У Солженицына есть мощный аргумент в обеспечение собственной требовательности к людям и общественным институтам — его умопомрачительная работоспособность. Но и тут заключено очевидное противоречие: тексты выходят, мягко говоря, неровными по качеству. И, главное, в 78-м году "Архипелаг ГУЛАГ" читался экстатически, взахлеб и был самой нужной и самой актуальной книгой на русском, которую только можно было вообразить. В 98-м подробный и довольно претенциозный рассказ о том, как семья Солженицыных устраивалась в изгнании, озаглавленный "Угодило зернышко промеж двух жерновов", поражает обилием незначительных бытовых подробностей, избыточной задушевностью интонаций и тщательным учетом оказанных писателю почестей.
Список претензий, которые нация могла бы предъявить своему великому писателю, неисчерпаем так же, как и встречный. И абсолютно бессмыслен, и надо бы прекратить его составлять. Потому что едва ли кто-то, обладающий хоть немного более мягким характером, хоть немного большей уступчивостью и чуть менее ортодоксальными взглядами, сумел бы с такой точностью и законченностью выстроить свою жизнь. Конечно, гнилая советская власть развалилась бы так или иначе, но никто другой как Солженицын вогнал в ее сердце осиновый кол. Кого следующего на него нанизать?

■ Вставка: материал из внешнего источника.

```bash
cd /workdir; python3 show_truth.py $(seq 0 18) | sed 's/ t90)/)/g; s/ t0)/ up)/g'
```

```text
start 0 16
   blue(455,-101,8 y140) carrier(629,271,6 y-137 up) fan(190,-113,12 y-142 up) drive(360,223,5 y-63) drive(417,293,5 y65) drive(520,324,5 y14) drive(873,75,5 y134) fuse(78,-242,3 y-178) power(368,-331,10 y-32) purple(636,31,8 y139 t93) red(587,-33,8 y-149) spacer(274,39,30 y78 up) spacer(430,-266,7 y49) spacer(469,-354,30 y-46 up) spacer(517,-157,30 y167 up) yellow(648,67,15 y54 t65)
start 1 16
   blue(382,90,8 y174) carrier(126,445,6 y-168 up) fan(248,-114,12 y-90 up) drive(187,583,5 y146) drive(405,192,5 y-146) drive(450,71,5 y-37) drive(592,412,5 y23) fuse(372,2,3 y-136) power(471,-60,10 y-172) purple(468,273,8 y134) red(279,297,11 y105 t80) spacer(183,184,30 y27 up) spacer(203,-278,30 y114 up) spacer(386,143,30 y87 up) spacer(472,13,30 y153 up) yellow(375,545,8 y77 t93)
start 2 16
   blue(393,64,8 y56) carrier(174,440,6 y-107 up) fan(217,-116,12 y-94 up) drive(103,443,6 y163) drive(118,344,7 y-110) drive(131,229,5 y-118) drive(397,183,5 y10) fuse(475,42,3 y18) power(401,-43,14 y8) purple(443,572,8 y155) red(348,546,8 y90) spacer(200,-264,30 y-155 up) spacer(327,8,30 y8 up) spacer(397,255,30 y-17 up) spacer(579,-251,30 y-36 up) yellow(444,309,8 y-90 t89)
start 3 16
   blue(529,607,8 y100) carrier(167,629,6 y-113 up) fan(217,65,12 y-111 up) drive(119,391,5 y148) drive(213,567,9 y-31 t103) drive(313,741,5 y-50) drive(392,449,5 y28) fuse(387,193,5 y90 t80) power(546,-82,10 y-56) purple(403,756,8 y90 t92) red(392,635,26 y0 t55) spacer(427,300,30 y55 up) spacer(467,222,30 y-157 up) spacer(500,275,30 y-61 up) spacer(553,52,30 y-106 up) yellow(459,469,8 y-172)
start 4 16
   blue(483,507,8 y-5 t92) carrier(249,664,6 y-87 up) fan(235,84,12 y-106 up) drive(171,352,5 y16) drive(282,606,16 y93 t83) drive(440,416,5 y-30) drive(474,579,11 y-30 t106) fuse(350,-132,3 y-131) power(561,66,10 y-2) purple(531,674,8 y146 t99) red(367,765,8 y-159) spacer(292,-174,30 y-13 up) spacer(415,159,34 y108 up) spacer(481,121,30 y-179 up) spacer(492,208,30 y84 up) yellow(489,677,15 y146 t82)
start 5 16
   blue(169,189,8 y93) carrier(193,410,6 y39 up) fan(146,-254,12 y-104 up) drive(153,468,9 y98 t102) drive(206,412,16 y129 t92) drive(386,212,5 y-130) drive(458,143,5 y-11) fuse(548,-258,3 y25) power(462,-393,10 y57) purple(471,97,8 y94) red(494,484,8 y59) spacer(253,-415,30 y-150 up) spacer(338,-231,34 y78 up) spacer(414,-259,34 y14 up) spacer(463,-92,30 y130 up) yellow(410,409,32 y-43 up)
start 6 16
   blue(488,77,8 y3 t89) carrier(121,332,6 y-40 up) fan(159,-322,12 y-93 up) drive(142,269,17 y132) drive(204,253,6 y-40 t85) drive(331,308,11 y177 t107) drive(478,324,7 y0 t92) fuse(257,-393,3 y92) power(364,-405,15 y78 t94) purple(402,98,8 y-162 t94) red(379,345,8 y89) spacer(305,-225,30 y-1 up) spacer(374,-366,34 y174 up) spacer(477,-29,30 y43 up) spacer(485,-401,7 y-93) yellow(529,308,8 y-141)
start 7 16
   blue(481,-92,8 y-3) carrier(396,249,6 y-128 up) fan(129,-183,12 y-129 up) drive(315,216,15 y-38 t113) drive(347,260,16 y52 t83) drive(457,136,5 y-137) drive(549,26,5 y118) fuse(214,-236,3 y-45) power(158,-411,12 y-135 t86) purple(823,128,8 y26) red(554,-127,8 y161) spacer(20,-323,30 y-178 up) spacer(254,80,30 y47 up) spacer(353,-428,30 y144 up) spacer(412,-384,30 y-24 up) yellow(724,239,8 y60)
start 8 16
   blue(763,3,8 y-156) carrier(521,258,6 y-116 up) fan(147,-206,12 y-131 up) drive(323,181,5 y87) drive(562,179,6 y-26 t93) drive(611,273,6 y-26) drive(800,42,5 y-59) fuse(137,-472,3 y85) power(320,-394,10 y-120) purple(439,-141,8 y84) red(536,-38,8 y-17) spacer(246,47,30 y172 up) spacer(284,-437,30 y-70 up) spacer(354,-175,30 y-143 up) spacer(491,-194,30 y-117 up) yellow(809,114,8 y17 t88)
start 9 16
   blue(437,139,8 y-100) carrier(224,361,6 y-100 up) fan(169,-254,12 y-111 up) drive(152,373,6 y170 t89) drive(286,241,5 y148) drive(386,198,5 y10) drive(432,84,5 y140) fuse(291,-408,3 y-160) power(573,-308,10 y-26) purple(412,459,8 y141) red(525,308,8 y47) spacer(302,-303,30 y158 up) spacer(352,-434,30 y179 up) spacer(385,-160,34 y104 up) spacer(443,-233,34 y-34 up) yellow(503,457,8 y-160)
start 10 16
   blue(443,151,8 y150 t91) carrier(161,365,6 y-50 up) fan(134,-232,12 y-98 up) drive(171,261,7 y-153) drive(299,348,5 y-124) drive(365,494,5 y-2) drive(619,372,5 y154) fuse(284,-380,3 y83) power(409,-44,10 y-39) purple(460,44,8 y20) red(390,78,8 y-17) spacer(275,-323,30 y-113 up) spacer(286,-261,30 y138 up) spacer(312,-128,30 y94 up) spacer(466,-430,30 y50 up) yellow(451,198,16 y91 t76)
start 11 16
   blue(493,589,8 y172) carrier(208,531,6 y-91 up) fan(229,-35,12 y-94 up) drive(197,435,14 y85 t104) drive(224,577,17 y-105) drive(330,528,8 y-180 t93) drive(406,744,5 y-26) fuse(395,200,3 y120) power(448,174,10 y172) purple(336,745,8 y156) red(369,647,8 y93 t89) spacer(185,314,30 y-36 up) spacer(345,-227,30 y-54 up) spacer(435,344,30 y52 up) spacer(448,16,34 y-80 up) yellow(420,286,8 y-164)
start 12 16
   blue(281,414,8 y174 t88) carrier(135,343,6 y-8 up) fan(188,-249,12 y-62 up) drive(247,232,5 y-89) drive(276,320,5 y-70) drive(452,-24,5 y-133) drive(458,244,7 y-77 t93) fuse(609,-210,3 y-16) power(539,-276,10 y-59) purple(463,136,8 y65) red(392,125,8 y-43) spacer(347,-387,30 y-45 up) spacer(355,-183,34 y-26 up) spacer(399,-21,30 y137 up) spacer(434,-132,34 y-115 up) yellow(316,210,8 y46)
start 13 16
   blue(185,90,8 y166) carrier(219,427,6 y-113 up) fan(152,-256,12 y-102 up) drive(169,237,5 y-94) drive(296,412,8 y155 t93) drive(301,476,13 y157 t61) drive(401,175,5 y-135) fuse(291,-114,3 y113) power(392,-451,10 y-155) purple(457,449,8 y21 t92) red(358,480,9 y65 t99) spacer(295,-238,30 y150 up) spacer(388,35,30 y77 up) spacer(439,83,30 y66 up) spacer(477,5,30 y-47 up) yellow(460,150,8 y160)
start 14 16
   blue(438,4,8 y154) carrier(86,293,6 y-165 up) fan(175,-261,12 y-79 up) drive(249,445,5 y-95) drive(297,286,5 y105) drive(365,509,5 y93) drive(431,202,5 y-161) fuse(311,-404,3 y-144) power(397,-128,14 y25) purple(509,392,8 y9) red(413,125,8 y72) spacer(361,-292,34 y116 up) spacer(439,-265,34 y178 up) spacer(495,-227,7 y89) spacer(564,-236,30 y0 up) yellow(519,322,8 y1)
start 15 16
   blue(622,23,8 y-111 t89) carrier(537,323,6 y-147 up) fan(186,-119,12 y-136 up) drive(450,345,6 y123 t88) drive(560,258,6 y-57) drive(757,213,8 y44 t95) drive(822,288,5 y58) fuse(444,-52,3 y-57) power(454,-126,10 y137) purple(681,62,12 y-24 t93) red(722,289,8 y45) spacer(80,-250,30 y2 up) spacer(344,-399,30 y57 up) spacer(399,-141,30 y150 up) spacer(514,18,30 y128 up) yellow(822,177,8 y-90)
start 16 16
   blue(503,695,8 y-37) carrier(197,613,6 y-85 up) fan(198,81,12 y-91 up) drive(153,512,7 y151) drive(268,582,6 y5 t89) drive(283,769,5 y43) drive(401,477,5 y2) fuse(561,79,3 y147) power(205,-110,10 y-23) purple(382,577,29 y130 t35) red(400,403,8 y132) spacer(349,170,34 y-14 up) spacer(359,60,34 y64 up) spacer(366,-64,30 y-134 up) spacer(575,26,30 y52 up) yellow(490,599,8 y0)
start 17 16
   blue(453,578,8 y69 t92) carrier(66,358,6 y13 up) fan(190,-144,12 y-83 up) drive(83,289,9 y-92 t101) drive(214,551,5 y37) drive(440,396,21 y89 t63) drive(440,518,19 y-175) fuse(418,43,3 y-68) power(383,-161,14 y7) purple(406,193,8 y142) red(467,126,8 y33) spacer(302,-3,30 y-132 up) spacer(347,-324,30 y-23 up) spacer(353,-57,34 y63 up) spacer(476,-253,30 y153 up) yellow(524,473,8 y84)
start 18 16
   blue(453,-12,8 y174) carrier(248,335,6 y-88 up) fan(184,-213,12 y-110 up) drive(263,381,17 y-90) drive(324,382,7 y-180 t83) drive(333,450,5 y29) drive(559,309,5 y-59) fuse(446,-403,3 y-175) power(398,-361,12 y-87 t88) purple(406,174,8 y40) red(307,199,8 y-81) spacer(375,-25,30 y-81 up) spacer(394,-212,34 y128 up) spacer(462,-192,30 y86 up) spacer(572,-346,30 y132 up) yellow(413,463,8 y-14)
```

Тут мы возвращаемся к отторжению Солженицына, к одиночеству Солженицына. "Не услышан", "не понят", "не прочитан" — все эти дежурные фразы принято произносить с виноватой интонацией. Не доросли? Но ощущение ненужности, невостребованности, непонятости, упомянутый синдром иностранца знакомы каждому, кто хоть как-то способен к абстрактному мышлению. Стране вообще не очень-то нужны думающие люди, тем более пишущие. Анатолий Ким понят? Услышан? Василий Белов разве не может посетовать на то, что родная страна не разумеет его речей?
Это нормальное положение, как бы к нему ни относились в нем оказавшиеся. Если можно говорить о какой-то идеологии нового поколения, то заключается она в осознанном и принципиальном индивидуализме. Никакого общего пути — ни с кем и никогда. Однако Солженицын не мирился с этой интеллигентской особенностью ни при коммунистах, когда это называлось внутренней эмиграцией, ни в новой ситуации — когда ценности частной жизни принято называть буржуазными. В этом смысле Солженицын антибуржуазен — что не мешает ему быть пламенным эгоцентриком.
Сейчас этот романтический, ницшеанский эгоцентризм производит странное впечатление. Но никаким оружием, кроме собственного ego, Солженицын никогда не располагал. И едва ли кто-либо, кроме авторитарного писателя, мог сломать идиотически-крепкий советский идеологический механизм. (Кондовый реалистический метод отомстил ему: "Красное колесо" оказалось, в литературном смысле, чем-то вроде второго тома "Мертвых душ".)
Сейчас всякое соприкосновение с "новым", возвратившимся Солженицыным, мудрецом и патриархом, вызывает внутреннее метание. Бросает от "ох, правильно ведь он все говорит" к сложной эмоции, которую передал Достоевский в своем отзыве о Льве Толстом следующими словами: "До чего возобожал себя человек". Солженицын создал себя как сложное культурное явление. Не замечать его нельзя — это стыдно. Описывать невозможно — он сам все о себе написал. Может быть, все-таки читать? Слишком тяжело, конечно. Но вот Джеймс Джойс заметил: "Если не стоит читать 'Улисса', то не стоит и жить". Тот же случай.